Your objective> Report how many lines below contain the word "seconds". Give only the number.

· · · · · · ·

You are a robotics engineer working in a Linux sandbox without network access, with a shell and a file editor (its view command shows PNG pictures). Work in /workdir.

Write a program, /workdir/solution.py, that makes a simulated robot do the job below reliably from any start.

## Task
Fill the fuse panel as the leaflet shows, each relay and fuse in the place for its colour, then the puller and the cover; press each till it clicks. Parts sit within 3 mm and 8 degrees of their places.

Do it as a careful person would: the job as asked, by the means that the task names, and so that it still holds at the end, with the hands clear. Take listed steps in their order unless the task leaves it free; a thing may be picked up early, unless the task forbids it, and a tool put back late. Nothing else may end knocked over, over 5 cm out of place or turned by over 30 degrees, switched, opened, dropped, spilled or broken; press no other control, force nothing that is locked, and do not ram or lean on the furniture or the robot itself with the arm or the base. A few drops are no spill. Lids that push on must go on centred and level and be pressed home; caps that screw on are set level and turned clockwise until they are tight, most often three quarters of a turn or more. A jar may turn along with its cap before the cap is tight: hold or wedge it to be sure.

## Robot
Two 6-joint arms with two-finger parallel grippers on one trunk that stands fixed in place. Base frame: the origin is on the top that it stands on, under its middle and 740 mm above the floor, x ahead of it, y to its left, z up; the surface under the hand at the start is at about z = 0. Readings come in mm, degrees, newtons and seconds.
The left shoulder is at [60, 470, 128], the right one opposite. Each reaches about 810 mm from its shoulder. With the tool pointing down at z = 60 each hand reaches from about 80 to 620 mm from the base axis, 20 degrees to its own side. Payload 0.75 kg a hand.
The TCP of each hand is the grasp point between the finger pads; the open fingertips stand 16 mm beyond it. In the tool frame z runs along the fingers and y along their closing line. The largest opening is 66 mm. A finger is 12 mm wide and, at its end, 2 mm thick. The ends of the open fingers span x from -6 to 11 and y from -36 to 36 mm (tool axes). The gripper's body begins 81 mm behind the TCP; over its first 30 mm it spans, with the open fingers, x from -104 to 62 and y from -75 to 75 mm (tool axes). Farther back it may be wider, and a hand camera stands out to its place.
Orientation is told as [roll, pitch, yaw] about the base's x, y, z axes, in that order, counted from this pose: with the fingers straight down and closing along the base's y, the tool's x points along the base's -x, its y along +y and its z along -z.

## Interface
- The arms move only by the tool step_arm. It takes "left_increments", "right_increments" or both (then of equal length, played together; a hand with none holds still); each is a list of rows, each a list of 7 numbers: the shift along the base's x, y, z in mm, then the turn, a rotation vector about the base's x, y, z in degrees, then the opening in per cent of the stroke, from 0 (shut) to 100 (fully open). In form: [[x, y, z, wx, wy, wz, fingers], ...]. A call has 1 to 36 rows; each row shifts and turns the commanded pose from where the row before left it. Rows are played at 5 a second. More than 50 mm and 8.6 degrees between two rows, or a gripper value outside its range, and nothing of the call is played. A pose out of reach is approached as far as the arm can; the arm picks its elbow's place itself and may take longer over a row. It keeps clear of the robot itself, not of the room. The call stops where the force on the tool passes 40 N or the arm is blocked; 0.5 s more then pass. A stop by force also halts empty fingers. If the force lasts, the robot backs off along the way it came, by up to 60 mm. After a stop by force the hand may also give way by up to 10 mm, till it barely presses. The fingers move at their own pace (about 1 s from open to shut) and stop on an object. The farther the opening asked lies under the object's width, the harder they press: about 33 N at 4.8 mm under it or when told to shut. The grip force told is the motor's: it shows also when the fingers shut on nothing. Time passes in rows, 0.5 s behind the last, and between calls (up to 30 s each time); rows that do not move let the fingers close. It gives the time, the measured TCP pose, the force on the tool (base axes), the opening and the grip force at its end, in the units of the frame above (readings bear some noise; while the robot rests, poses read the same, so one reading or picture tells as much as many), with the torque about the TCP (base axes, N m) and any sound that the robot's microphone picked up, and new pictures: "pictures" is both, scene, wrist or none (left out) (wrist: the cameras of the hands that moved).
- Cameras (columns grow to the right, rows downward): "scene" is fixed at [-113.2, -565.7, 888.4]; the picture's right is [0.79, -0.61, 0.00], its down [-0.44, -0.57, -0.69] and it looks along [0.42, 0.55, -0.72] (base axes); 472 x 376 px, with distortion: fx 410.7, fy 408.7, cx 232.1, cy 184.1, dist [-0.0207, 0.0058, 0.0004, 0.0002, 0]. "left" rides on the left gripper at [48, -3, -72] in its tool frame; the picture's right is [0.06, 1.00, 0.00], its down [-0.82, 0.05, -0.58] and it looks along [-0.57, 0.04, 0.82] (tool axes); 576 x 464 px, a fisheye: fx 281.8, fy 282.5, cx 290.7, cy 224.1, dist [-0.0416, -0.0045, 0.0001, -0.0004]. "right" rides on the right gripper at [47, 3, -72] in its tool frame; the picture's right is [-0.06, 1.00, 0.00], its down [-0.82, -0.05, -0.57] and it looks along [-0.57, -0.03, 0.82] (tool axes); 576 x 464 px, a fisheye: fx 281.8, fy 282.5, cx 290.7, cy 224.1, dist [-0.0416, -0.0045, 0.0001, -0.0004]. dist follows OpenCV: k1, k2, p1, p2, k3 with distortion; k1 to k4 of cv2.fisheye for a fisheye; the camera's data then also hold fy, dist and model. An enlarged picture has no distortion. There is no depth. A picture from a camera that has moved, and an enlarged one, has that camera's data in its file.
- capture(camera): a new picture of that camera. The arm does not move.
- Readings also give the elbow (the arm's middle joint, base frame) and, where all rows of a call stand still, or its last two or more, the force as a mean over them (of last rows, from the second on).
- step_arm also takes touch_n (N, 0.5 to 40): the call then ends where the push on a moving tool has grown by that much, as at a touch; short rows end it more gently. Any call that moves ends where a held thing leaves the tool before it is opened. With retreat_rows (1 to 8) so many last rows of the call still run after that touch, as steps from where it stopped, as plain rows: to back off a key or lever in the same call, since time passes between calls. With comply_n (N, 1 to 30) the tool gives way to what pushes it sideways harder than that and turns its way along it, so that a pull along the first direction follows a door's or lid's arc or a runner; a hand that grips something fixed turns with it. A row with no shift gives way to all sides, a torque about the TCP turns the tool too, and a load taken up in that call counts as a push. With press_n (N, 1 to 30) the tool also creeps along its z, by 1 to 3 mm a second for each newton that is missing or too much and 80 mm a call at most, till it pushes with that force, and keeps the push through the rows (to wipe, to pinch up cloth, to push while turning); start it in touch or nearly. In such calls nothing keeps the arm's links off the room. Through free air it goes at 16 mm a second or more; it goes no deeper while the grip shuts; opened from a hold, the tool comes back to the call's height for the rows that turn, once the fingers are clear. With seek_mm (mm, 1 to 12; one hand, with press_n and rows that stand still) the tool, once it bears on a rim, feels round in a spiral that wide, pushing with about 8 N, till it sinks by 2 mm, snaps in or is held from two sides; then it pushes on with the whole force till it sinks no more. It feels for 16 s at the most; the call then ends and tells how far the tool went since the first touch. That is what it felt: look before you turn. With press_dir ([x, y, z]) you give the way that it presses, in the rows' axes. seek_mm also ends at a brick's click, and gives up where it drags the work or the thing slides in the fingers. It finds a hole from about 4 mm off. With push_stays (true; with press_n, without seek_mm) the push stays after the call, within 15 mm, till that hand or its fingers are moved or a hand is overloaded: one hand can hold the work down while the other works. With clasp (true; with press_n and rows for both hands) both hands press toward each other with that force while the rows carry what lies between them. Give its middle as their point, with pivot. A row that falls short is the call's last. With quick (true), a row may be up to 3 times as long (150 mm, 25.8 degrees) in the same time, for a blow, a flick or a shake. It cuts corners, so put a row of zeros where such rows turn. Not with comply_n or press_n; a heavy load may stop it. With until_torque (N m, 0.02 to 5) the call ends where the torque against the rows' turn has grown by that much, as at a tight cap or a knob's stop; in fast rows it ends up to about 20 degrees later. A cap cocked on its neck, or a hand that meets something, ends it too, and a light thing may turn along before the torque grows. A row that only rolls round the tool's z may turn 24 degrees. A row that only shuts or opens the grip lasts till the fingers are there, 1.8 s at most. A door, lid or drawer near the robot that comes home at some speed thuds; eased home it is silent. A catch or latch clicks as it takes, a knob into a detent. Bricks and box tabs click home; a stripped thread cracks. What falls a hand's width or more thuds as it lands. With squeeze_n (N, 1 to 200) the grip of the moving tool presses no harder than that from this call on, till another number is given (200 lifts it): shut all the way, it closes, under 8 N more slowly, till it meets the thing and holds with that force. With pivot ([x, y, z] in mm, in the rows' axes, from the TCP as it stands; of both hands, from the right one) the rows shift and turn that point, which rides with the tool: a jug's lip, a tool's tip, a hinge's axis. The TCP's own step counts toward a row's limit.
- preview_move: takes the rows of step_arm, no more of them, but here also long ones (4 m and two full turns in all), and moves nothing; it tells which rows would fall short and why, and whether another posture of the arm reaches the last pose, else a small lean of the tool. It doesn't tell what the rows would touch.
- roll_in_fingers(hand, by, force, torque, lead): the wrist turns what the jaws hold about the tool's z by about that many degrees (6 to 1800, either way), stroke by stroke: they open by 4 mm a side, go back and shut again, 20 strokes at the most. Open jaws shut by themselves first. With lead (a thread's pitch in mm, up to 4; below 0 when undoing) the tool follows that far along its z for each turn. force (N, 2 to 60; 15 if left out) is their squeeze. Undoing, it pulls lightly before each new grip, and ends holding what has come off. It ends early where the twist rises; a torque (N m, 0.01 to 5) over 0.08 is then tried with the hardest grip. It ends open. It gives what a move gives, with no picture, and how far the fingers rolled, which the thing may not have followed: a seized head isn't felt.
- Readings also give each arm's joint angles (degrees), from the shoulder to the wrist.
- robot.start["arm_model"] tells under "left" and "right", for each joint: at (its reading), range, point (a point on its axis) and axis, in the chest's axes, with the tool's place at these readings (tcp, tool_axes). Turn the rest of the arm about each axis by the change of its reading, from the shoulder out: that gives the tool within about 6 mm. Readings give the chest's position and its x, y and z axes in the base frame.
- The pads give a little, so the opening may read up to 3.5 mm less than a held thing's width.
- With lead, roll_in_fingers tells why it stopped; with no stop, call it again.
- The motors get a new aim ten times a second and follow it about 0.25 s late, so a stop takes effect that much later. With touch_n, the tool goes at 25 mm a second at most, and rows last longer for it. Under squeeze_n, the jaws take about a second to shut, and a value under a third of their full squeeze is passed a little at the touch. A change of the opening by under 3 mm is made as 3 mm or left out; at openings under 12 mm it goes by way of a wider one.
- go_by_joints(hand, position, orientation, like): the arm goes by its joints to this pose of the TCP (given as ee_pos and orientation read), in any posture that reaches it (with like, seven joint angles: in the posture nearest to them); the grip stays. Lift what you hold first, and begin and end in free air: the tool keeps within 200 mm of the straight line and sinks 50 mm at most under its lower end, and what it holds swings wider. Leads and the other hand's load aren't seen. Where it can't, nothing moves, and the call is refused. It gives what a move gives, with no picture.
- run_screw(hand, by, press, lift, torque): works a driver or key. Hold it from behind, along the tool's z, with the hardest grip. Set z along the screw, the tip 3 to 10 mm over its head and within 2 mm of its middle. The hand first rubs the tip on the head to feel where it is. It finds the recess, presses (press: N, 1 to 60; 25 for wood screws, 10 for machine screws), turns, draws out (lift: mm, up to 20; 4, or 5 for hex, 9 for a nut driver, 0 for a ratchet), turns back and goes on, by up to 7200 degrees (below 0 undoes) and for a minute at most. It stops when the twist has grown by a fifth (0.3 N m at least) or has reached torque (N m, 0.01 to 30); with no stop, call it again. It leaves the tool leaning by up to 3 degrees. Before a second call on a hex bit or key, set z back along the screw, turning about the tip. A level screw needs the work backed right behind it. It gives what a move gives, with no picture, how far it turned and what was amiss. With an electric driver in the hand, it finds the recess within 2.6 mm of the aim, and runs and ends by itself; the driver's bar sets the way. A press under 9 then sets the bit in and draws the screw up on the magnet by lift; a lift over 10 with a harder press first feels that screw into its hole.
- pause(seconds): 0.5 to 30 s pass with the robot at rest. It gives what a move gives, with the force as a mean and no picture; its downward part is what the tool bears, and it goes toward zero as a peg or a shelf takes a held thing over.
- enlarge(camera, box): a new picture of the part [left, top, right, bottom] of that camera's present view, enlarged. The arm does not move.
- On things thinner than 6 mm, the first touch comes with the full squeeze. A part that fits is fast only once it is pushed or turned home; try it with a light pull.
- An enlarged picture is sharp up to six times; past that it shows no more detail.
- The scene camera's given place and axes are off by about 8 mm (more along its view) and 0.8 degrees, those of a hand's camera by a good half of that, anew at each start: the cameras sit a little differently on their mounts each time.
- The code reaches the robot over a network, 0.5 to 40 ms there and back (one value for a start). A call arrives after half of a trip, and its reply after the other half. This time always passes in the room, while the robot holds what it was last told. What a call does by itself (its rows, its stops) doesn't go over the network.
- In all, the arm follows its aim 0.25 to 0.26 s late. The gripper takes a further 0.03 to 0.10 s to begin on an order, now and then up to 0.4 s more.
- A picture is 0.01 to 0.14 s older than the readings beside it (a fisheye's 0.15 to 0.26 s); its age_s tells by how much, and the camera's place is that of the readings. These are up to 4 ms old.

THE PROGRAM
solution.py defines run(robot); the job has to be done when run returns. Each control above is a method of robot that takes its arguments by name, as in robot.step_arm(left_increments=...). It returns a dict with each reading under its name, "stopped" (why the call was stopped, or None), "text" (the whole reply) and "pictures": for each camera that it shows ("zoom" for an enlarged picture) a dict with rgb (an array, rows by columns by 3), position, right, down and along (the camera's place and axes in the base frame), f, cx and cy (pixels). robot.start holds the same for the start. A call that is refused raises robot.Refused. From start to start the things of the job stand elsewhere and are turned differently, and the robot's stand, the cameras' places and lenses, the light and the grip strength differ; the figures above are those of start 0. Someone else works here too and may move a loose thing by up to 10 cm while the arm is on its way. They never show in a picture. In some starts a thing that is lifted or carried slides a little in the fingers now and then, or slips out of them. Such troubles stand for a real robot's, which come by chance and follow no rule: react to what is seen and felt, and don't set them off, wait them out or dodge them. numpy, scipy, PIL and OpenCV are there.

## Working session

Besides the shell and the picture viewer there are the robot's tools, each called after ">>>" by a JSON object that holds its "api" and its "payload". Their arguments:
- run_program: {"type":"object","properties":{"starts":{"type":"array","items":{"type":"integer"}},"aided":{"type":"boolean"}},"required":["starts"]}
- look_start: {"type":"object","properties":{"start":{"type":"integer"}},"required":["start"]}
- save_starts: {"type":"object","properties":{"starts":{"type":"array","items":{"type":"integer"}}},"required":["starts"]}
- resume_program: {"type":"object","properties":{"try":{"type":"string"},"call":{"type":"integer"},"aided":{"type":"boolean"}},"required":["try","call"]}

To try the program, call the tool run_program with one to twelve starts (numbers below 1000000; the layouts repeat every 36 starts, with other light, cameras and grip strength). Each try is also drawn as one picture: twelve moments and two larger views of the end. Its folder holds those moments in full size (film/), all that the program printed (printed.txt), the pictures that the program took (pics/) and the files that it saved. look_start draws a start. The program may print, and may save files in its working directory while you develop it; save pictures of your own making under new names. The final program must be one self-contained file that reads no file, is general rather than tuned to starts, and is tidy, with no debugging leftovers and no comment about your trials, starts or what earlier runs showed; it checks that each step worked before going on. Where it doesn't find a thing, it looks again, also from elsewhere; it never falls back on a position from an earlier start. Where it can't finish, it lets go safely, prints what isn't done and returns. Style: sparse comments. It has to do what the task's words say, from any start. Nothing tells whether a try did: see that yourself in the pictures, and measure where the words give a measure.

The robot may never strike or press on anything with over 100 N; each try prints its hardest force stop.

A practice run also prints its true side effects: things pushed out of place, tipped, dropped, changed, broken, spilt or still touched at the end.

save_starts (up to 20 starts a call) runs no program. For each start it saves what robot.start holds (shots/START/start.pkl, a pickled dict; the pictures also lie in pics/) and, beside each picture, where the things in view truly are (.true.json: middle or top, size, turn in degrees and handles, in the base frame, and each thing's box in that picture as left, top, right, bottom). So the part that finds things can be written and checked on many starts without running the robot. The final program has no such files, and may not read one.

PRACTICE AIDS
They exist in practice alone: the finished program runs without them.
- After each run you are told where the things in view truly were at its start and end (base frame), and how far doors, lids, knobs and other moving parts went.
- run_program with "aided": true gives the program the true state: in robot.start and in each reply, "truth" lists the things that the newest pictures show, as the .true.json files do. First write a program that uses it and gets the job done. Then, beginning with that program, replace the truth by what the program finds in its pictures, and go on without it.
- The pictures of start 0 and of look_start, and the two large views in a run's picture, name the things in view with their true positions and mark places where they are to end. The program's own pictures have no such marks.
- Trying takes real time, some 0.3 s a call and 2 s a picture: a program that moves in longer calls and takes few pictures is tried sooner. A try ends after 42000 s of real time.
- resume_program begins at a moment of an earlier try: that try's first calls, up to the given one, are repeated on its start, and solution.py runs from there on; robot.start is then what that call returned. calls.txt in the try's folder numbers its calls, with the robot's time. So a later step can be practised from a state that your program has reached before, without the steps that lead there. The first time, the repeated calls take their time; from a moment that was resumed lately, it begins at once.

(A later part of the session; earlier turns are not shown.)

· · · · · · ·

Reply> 2